Una historia singular para este castillo erigido como una finca agrícola en el corazón de la pequeña Beauce (al norte de Blois), en un estilo entre medieval y renacentista, en el que mucho ha influido, por sus orígenes, la familia Salviati. Este castillo también atrae por su relación con la literatura: la hija de Bernardo Salviati se hizo célebre por el poema que inspiró a Ronsard, "Oda a Casandra". Además, diferentes propietarios fueron personalidades destacadas que dejaron su impronta en el castillo.

Te seducirá la atmósfera romántica del lugar, que se desprende tanto de su decoración como de sus jardines.

Nuestro consejo: opta por la visita guiada para descubrir la vida del castillo a través de los siglos y los propietarios. Si tienes oportunidad, reserva la visita puesta en escena con el notario del siglo XVIII.

Castillo de Fougères

Como en Talcy, la arquitectura fluctúa entre Edad Media y Renacimiento. Sus impresionantes dimensiones nos retrotraen a la infancia, por el juego de las proporciones pero también por su ambiente mágico (exposición de castillos maravillosos en su interior en 2019).
Tómate tu tiempo para pasear por los jardines de inspiración medieval (plantas tintóreas, río, glorieta).

Nuestro consejo: opta por la visita guiada en familia.

Castillo de Beauregard

Ahora sí, estamos en el Renacimiento. Erigido por Francisco I, Beauregard es un lugar de festejos (hay una muestra sobre este tema en 2019). Los sucesivos dueños lo irán embelleciendo y marcando el paso de los siglos en sus estancias. Paul Ardier se encargará de confeccionar una galería de retratos conformada por 315 esfigies en la estancia más grande del castillo. ¡El "quién es quién" de la época! Los niños no podrán aburrirse: nada más entrar en el castillo, son invitados a disfrazarse y a jugar.
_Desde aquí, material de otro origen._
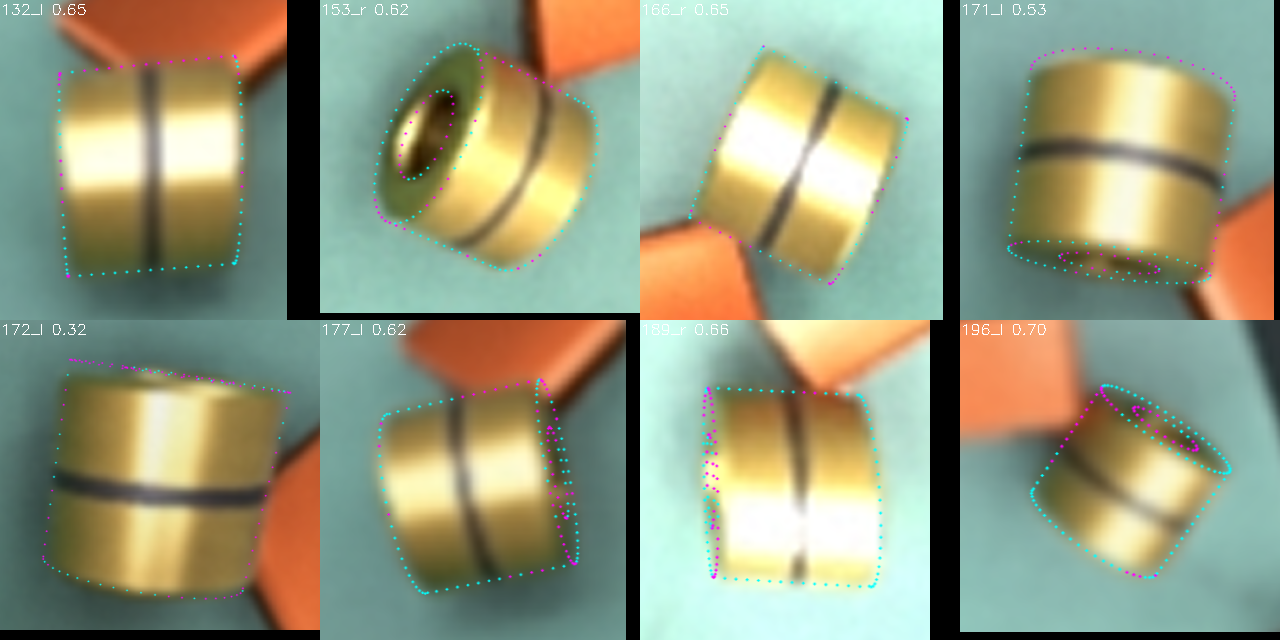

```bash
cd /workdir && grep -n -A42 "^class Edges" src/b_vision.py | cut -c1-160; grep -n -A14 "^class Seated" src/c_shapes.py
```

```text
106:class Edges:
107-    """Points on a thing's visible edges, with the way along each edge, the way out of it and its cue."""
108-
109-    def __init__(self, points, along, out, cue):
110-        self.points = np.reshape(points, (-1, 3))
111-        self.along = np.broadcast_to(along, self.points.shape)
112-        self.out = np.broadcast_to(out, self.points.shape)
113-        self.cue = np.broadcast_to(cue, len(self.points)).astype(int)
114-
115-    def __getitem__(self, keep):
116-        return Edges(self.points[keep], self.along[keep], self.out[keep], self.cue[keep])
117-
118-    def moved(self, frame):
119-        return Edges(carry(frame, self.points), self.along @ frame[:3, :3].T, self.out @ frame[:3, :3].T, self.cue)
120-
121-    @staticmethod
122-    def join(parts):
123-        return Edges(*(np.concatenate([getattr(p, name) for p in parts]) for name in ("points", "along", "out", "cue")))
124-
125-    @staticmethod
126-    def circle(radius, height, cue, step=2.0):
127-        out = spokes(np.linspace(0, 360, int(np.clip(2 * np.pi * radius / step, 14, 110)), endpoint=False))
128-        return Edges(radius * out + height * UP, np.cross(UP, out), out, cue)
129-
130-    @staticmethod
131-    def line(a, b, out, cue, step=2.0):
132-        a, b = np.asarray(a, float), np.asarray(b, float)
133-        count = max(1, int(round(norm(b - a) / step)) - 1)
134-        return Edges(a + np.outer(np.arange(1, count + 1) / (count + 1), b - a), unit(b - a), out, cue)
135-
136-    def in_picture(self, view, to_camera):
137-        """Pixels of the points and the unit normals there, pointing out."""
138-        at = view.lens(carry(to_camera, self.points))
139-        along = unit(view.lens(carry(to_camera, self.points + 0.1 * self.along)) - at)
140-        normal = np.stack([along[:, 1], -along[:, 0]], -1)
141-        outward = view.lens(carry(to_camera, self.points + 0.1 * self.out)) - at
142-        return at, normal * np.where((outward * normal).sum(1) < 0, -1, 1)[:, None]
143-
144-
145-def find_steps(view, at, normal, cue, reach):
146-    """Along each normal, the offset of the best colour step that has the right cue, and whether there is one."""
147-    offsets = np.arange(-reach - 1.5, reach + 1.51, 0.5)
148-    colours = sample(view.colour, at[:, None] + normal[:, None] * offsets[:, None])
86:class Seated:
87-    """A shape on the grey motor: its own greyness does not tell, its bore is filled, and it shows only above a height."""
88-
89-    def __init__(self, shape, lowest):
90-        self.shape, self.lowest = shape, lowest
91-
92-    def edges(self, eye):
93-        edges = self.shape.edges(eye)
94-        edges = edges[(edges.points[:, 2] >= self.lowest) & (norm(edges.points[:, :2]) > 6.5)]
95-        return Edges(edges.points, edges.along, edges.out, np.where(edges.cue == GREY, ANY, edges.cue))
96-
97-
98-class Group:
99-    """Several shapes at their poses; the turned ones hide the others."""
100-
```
Nuestro consejo: resérvate un tiempo para visitar el parque, hay pequeños recorridos en familia que son muy recomendables.

Castillo de Troussay

Construido muy cerca del gran castillo de Cheverny, Troussay es considerado hoy el castillo más pequeño del Loira. Recorriendo sus salas, conocerás la historia de un coleccionista del siglo XIX. En el exterior, pasea por el parque, en el que árboles centenarios conviven con colecciones artísticas contemporáneas. Echa un vistazo a la tienda vintage, donde se conserva el estilo de vida de antaño.

Nuestro consejo: opta por el juego infantil. Si vienes en pareja, reserva la habitación de huéspedes.

Castillo de Villesavin

Esta pequeña mansión, muy práctica para acudir a las obras de Chambord, se convertirá con el paso del tiempo en un castillo. El dueño, encargado de supervisar las obras del Rey, se benefició de los servicios de los artistas. Presta atención a todos los detalles arquitectónicos. Hoy la visita se completa con el museo de la boda y sus tradiciones, la minigranja y los coches hipomóviles.

Nuestro consejo: opta por la visita guiada para recorrer las estancias, y en familia, por el juego rally para encontrar el fantasma de Villesavin (¡sí, sí, un fantasma de verdad!).